Luego, con el paso de los días y semanas, cuando íbamos de compras, apenas le prestaba atención al perrito coqueto. Se volvió odiosa y se olvidó de Brandon. Las vecinas, al notar la barriga de Hades, me pidieron perritos. Así comenzaron las anécdotas sobre «la señora de los tres perros blancos». Con el tiempo, nos mudamos con el padrote que venía en camino.

Tenía un prominente barrigón que la arrastraba por el suelo. Un 13 de junio, la romántica perrita Hades dio a luz al poeta Adonis. Ese día, mientras mi hija y esposo se dirigían a la velada cultural de boleros, yo buscaba a Hades sin éxito. Finalmente, la encontré escondida entre unos trapos, relamiéndose. Le dije a mi familia: «Vamos a tener perritos».

La tarde-noche fue inolvidable. Recordaba haber asistido a partos de animales. Hasta casi las diez de la noche, Hades corría, se escondía, mordía trapos y arañaba el suelo. Sin embargo, no dilataba ni perdía líquidos. La acaricié y sus ojitos miedosos no se apartaban de los míos. Aullaba. Comencé a masajear su panza, nariz, cabeza y nuca. Finalmente, comenzó a dilatar. «Tú puedes, Hades. Puja», le decía, pero a pesar de sus esfuerzos, nada salía. Varias veces, quiso dormir, pero la animaba: «Hades, puja. El perrito está por venir. Puja, Hades…». Le humedecía el hocico y la hacía caminar un poco. Continuamos así hasta que finalmente salió un cachorro peludo, blanco como la nieve, gordo e inmenso. Hades cortó el cordón y se comió la placenta, limpiando al pequeño. Lo revisé y sentí algo. Le dije que pujara de nuevo, y ella se acomodó para amamantar a su primogénito, el más bello de todos. Lamentablemente, este cachorro falleció el pasado 30 de junio, a los 18 años.

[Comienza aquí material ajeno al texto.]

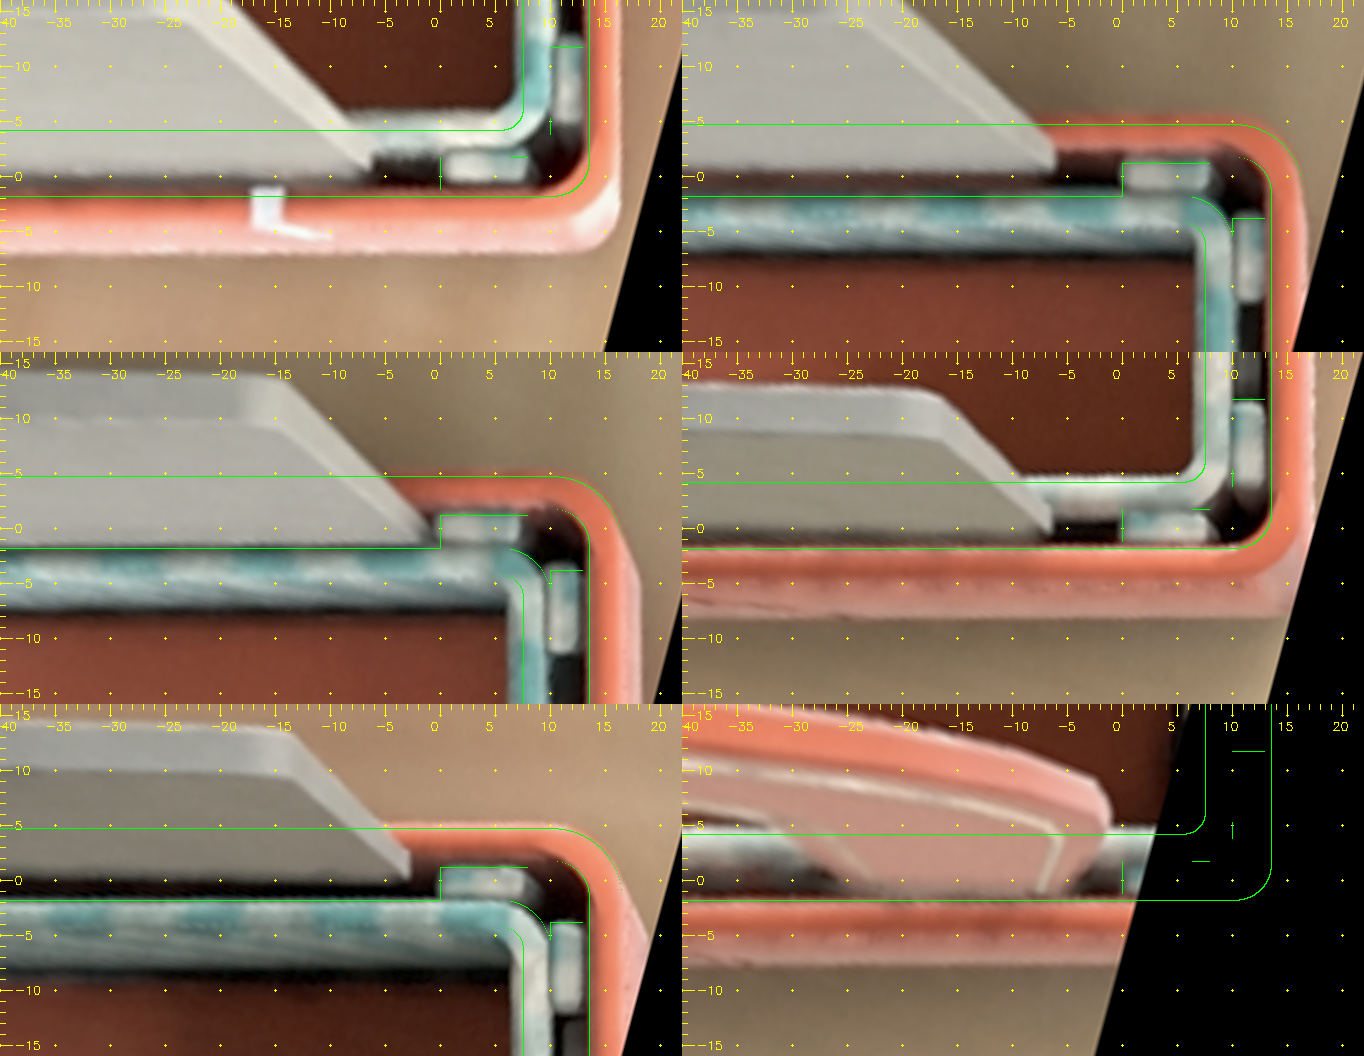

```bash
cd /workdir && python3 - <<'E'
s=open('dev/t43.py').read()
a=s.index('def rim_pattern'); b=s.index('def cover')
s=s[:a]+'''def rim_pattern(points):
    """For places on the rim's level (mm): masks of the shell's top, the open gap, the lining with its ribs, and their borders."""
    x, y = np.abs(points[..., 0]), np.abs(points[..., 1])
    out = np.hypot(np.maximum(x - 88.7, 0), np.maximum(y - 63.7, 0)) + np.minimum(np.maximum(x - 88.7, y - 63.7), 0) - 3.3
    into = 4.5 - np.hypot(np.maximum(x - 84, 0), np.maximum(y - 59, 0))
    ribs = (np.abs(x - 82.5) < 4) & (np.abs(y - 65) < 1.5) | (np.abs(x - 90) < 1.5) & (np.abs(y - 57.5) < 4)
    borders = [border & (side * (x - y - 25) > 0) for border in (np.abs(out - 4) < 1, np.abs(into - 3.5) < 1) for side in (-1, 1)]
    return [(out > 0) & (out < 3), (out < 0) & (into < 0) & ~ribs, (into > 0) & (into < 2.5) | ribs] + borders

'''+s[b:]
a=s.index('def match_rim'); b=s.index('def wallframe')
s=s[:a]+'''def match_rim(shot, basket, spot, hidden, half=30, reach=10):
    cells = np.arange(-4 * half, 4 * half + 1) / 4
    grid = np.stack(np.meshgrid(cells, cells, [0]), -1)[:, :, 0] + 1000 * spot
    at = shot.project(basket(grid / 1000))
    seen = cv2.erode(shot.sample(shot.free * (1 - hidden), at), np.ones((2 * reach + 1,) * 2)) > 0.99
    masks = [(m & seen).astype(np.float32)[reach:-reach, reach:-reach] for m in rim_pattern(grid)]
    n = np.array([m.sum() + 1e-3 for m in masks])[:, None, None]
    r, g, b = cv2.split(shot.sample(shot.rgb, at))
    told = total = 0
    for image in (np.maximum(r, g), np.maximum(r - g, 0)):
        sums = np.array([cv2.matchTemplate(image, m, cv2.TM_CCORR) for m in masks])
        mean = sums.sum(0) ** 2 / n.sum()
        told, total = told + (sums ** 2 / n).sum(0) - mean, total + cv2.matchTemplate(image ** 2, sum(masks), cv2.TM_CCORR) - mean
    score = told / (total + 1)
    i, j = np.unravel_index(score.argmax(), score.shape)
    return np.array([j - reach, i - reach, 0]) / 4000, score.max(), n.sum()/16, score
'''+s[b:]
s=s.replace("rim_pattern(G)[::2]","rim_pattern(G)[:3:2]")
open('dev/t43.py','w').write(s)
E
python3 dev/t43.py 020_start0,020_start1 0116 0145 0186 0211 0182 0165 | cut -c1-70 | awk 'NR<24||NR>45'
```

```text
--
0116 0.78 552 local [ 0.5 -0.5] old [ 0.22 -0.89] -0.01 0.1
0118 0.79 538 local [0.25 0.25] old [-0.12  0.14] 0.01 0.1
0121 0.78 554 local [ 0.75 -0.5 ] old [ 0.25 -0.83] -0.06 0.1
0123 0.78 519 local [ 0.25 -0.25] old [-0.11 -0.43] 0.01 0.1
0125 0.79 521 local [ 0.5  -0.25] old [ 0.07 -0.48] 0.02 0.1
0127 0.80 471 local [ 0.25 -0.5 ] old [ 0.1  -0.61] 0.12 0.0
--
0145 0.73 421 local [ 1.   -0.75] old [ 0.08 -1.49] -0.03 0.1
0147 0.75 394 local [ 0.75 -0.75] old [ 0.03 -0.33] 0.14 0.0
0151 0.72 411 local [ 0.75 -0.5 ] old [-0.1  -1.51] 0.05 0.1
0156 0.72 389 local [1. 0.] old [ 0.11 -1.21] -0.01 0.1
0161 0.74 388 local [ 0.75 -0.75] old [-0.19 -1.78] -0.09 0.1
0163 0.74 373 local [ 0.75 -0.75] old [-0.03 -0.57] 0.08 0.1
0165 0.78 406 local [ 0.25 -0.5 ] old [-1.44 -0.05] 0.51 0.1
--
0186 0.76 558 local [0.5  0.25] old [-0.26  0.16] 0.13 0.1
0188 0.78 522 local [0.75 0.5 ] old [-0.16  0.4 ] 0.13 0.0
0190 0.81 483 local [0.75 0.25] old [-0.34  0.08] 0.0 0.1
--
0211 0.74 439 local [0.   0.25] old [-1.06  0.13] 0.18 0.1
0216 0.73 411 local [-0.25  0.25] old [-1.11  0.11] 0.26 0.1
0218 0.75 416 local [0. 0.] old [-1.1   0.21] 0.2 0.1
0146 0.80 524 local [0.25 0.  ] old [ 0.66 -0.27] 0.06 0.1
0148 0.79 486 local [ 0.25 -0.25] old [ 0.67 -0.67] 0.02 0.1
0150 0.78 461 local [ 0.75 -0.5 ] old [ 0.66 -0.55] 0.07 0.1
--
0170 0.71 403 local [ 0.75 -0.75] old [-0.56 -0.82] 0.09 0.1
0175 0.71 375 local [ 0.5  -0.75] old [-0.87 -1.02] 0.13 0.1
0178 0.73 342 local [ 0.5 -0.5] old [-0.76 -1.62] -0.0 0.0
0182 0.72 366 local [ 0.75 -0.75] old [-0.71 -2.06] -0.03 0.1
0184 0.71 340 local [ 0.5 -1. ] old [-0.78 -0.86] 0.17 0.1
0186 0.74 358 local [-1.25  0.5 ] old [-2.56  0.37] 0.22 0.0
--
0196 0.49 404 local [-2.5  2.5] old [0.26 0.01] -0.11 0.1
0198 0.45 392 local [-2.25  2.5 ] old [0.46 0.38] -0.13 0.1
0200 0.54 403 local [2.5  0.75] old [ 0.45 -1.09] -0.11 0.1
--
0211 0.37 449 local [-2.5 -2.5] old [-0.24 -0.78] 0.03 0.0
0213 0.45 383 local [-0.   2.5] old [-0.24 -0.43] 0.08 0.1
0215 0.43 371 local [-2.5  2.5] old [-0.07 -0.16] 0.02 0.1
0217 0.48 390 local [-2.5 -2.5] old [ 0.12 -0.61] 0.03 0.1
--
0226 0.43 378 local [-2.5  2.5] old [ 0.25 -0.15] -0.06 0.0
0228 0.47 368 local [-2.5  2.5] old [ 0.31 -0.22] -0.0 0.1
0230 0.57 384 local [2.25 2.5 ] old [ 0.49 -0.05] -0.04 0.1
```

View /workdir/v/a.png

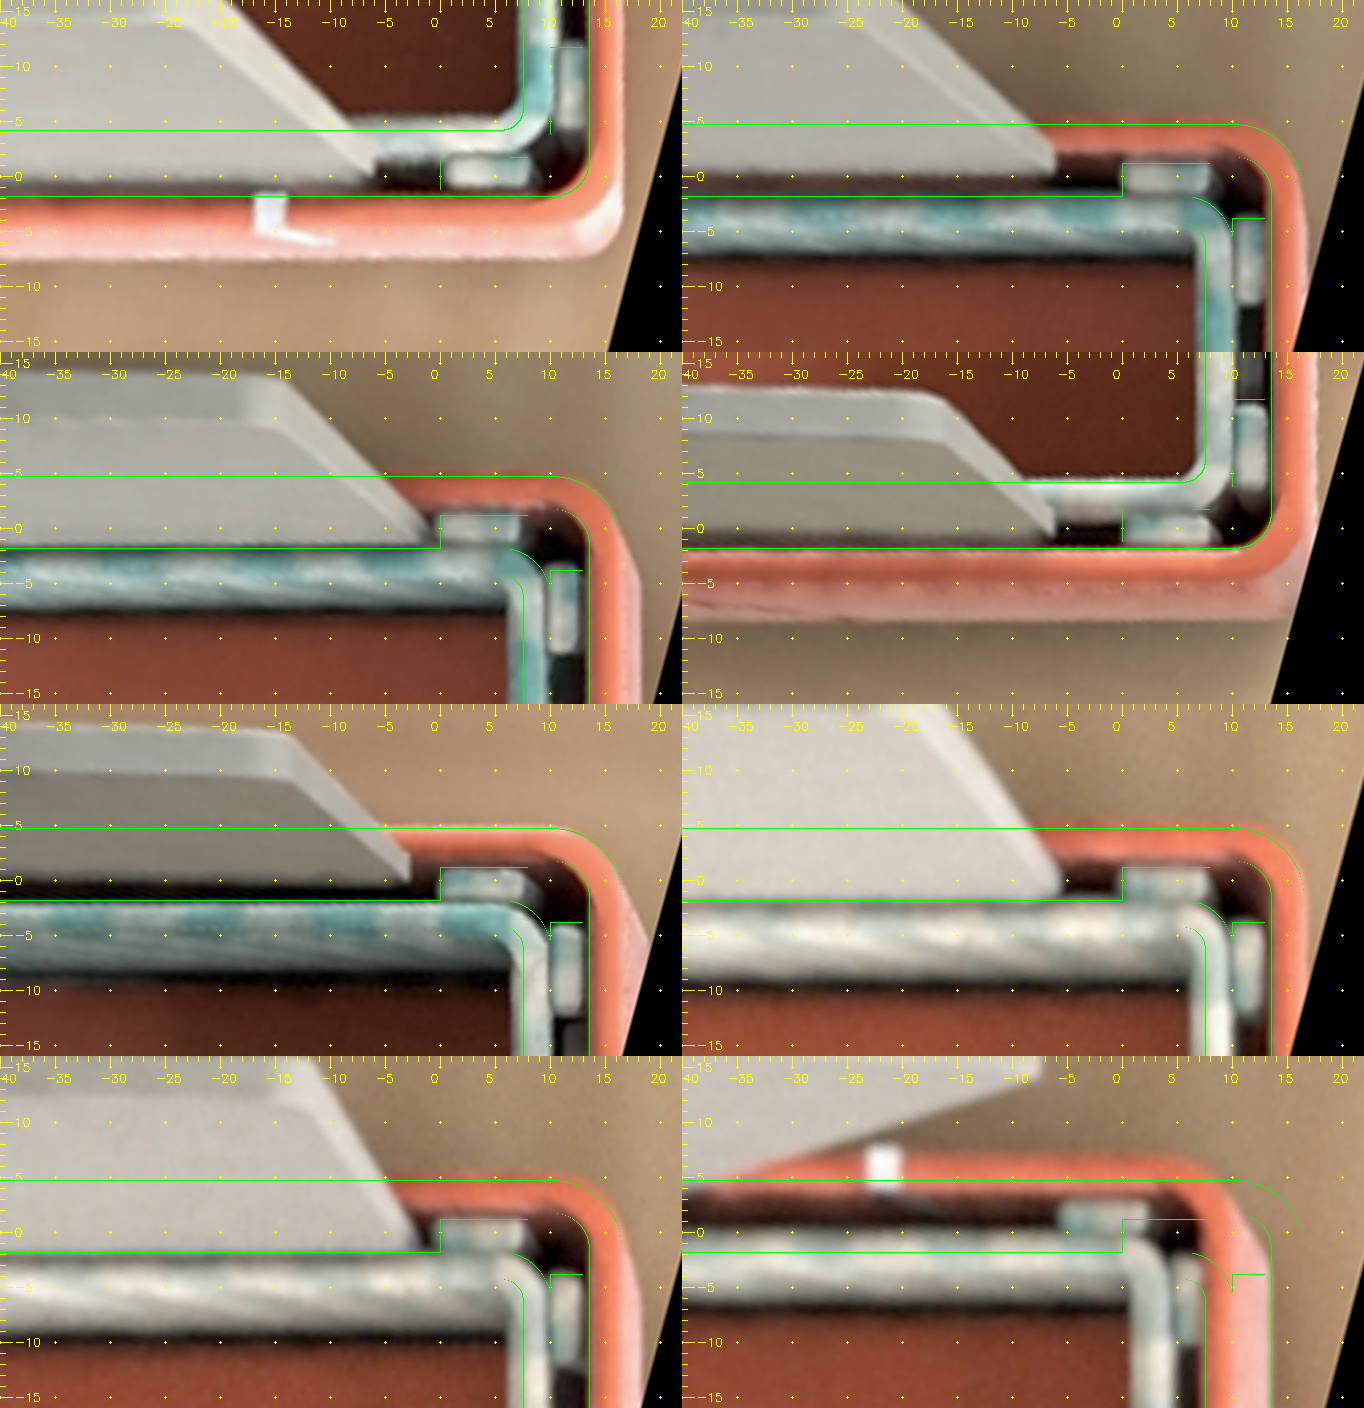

La bella Magdalena llora desconsoladamente. A los quince minutos, la interrumpo en sus gritos y autoagresiones. La llevo a la camilla para rememorar sus viajes y anotamos el día de su última consulta. Le digo: «Ahora estás en modo cuento». Ella habla, entiende sus recaídas y me molesta su falta de responsabilidad en las entrevistas mensuales. «Vamos a aliviar tus dolores y apegos, centrándonos en tu respiración, de forma lenta…».